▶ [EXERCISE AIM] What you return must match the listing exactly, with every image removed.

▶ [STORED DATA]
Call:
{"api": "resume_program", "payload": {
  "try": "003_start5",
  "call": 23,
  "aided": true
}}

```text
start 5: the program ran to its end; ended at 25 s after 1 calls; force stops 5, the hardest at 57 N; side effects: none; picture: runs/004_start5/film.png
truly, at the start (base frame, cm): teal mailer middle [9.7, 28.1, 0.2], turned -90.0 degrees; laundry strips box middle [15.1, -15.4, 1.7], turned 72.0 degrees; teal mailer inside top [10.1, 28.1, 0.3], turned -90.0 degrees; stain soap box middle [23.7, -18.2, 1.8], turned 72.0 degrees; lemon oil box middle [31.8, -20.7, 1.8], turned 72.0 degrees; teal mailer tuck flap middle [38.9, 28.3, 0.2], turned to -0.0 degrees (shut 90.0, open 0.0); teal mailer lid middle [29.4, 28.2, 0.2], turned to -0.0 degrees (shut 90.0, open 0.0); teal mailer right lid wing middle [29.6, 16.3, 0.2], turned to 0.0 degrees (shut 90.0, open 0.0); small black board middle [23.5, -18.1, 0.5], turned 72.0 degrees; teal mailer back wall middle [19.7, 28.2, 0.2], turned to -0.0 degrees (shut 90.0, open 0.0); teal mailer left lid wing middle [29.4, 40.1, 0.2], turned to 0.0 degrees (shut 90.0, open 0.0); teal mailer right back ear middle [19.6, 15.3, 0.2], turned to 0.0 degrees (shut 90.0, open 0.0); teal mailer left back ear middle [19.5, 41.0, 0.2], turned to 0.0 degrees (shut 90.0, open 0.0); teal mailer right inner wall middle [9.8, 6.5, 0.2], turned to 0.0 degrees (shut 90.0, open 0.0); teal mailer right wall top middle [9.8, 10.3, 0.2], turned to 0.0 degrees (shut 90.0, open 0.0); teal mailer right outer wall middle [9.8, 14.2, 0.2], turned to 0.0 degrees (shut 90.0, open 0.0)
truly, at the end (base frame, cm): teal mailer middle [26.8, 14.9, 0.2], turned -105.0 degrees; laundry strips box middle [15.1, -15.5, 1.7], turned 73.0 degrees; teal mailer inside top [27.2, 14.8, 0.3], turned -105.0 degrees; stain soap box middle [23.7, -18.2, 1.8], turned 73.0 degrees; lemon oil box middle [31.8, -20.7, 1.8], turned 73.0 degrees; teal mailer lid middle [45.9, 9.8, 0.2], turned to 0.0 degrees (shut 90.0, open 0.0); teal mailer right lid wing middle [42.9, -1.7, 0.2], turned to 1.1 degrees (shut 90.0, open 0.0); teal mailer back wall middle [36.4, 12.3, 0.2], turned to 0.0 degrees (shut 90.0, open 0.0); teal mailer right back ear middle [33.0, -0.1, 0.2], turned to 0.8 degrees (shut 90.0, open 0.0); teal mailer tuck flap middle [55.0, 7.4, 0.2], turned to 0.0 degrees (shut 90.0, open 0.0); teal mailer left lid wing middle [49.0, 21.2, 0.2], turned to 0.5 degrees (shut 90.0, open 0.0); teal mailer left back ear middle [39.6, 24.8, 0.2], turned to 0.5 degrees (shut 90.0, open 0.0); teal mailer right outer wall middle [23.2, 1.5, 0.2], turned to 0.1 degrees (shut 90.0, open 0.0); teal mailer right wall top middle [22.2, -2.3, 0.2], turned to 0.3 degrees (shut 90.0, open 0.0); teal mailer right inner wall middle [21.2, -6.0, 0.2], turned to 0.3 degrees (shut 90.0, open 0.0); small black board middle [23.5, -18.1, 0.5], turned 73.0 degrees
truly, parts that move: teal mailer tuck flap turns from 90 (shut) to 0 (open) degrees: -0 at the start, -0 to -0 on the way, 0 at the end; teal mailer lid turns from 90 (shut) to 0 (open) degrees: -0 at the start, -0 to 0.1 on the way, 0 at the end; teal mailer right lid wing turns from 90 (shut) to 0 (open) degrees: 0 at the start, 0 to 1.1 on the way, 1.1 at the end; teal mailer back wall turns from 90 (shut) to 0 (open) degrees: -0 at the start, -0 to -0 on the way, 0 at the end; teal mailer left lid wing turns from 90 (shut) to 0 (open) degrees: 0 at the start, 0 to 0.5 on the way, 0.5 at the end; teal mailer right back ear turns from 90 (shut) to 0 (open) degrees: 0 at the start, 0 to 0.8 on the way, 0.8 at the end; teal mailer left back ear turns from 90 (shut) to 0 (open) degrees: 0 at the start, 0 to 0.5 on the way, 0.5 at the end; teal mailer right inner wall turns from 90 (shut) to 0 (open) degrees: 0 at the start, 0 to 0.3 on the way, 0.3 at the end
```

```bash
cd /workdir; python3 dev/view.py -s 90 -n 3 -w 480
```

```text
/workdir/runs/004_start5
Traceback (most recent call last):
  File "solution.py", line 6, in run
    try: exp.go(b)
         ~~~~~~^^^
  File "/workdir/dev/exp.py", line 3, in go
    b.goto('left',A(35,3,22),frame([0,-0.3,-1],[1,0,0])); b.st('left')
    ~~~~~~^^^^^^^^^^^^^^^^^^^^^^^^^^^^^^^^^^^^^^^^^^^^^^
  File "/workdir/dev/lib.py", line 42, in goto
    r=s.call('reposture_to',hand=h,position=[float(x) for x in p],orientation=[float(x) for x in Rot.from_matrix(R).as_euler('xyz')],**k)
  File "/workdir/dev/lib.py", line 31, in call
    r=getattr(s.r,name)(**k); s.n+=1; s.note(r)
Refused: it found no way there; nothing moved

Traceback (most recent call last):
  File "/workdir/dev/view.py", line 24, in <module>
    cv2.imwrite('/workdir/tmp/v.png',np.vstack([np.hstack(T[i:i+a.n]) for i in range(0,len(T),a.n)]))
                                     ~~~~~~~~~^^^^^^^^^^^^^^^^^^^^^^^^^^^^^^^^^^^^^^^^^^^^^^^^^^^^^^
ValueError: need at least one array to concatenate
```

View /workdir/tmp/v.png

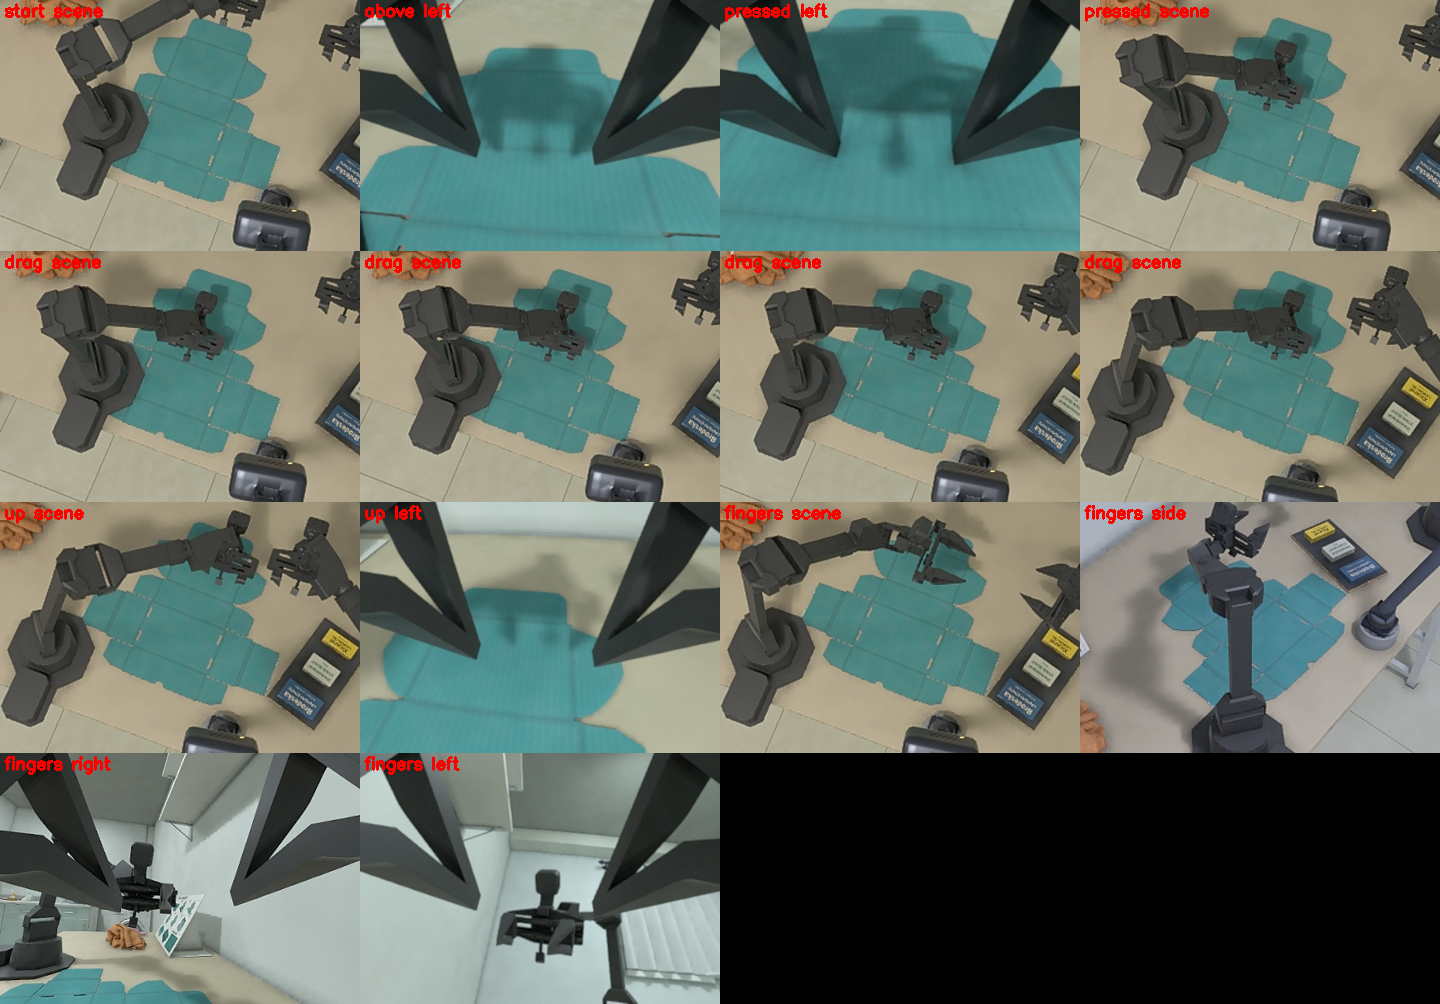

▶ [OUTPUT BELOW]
Call:
{"api": "resume_program", "payload": {
  "try": "003_start5",
  "call": 23,
  "aided": true
}}

```text
start 5: the program ran to its end; ended at 25 s after 1 calls; force stops 5, the hardest at 57 N; side effects: none; picture: runs/004_start5/film.png
truly, at the start (base frame, cm): teal mailer middle [9.7, 28.1, 0.2], turned -90.0 degrees; laundry strips box middle [15.1, -15.4, 1.7], turned 72.0 degrees; teal mailer inside top [10.1, 28.1, 0.3], turned -90.0 degrees; stain soap box middle [23.7, -18.2, 1.8], turned 72.0 degrees; lemon oil box middle [31.8, -20.7, 1.8], turned 72.0 degrees; teal mailer tuck flap middle [38.9, 28.3, 0.2], turned to -0.0 degrees (shut 90.0, open 0.0); teal mailer lid middle [29.4, 28.2, 0.2], turned to -0.0 degrees (shut 90.0, open 0.0); teal mailer right lid wing middle [29.6, 16.3, 0.2], turned to 0.0 degrees (shut 90.0, open 0.0); small black board middle [23.5, -18.1, 0.5], turned 72.0 degrees; teal mailer back wall middle [19.7, 28.2, 0.2], turned to -0.0 degrees (shut 90.0, open 0.0); teal mailer left lid wing middle [29.4, 40.1, 0.2], turned to 0.0 degrees (shut 90.0, open 0.0); teal mailer right back ear middle [19.6, 15.3, 0.2], turned to 0.0 degrees (shut 90.0, open 0.0); teal mailer left back ear middle [19.5, 41.0, 0.2], turned to 0.0 degrees (shut 90.0, open 0.0); teal mailer right inner wall middle [9.8, 6.5, 0.2], turned to 0.0 degrees (shut 90.0, open 0.0); teal mailer right wall top middle [9.8, 10.3, 0.2], turned to 0.0 degrees (shut 90.0, open 0.0); teal mailer right outer wall middle [9.8, 14.2, 0.2], turned to 0.0 degrees (shut 90.0, open 0.0)
truly, at the end (base frame, cm): teal mailer middle [26.8, 14.9, 0.2], turned -105.0 degrees; laundry strips box middle [15.1, -15.5, 1.7], turned 73.0 degrees; teal mailer inside top [27.2, 14.8, 0.3], turned -105.0 degrees; stain soap box middle [23.7, -18.2, 1.8], turned 73.0 degrees; lemon oil box middle [31.8, -20.7, 1.8], turned 73.0 degrees; teal mailer lid middle [45.9, 9.8, 0.2], turned to 0.0 degrees (shut 90.0, open 0.0); teal mailer right lid wing middle [42.9, -1.7, 0.2], turned to 1.1 degrees (shut 90.0, open 0.0); teal mailer back wall middle [36.4, 12.3, 0.2], turned to 0.0 degrees (shut 90.0, open 0.0); teal mailer right back ear middle [33.0, -0.1, 0.2], turned to 0.8 degrees (shut 90.0, open 0.0); teal mailer tuck flap middle [55.0, 7.4, 0.2], turned to 0.0 degrees (shut 90.0, open 0.0); teal mailer left lid wing middle [49.0, 21.2, 0.2], turned to 0.5 degrees (shut 90.0, open 0.0); teal mailer left back ear middle [39.6, 24.8, 0.2], turned to 0.5 degrees (shut 90.0, open 0.0); teal mailer right outer wall middle [23.2, 1.5, 0.2], turned to 0.1 degrees (shut 90.0, open 0.0); teal mailer right wall top middle [22.2, -2.3, 0.2], turned to 0.3 degrees (shut 90.0, open 0.0); teal mailer right inner wall middle [21.2, -6.0, 0.2], turned to 0.3 degrees (shut 90.0, open 0.0); small black board middle [23.5, -18.1, 0.5], turned 73.0 degrees
truly, parts that move: teal mailer tuck flap turns from 90 (shut) to 0 (open) degrees: -0 at the start, -0 to -0 on the way, 0 at the end; teal mailer lid turns from 90 (shut) to 0 (open) degrees: -0 at the start, -0 to 0.1 on the way, 0 at the end; teal mailer right lid wing turns from 90 (shut) to 0 (open) degrees: 0 at the start, 0 to 1.1 on the way, 1.1 at the end; teal mailer back wall turns from 90 (shut) to 0 (open) degrees: -0 at the start, -0 to -0 on the way, 0 at the end; teal mailer left lid wing turns from 90 (shut) to 0 (open) degrees: 0 at the start, 0 to 0.5 on the way, 0.5 at the end; teal mailer right back ear turns from 90 (shut) to 0 (open) degrees: 0 at the start, 0 to 0.8 on the way, 0.8 at the end; teal mailer left back ear turns from 90 (shut) to 0 (open) degrees: 0 at the start, 0 to 0.5 on the way, 0.5 at the end; teal mailer right inner wall turns from 90 (shut) to 0 (open) degrees: 0 at the start, 0 to 0.3 on the way, 0.3 at the end
```

```bash
cd /workdir; python3 dev/view.py -s 90 -n 3 -w 480
```

```text
/workdir/runs/004_start5
Traceback (most recent call last):
  File "solution.py", line 6, in run
    try: exp.go(b)
         ~~~~~~^^^
  File "/workdir/dev/exp.py", line 3, in go
    b.goto('left',A(35,3,22),frame([0,-0.3,-1],[1,0,0])); b.st('left')
    ~~~~~~^^^^^^^^^^^^^^^^^^^^^^^^^^^^^^^^^^^^^^^^^^^^^^
  File "/workdir/dev/lib.py", line 42, in goto
    r=s.call('reposture_to',hand=h,position=[float(x) for x in p],orientation=[float(x) for x in Rot.from_matrix(R).as_euler('xyz')],**k)
  File "/workdir/dev/lib.py", line 31, in call
    r=getattr(s.r,name)(**k); s.n+=1; s.note(r)
Refused: it found no way there; nothing moved

Traceback (most recent call last):
  File "/workdir/dev/view.py", line 24, in <module>
    cv2.imwrite('/workdir/tmp/v.png',np.vstack([np.hstack(T[i:i+a.n]) for i in range(0,len(T),a.n)]))
                                     ~~~~~~~~~^^^^^^^^^^^^^^^^^^^^^^^^^^^^^^^^^^^^^^^^^^^^^^^^^^^^^^
ValueError: need at least one array to concatenate
```

View /workdir/tmp/v.png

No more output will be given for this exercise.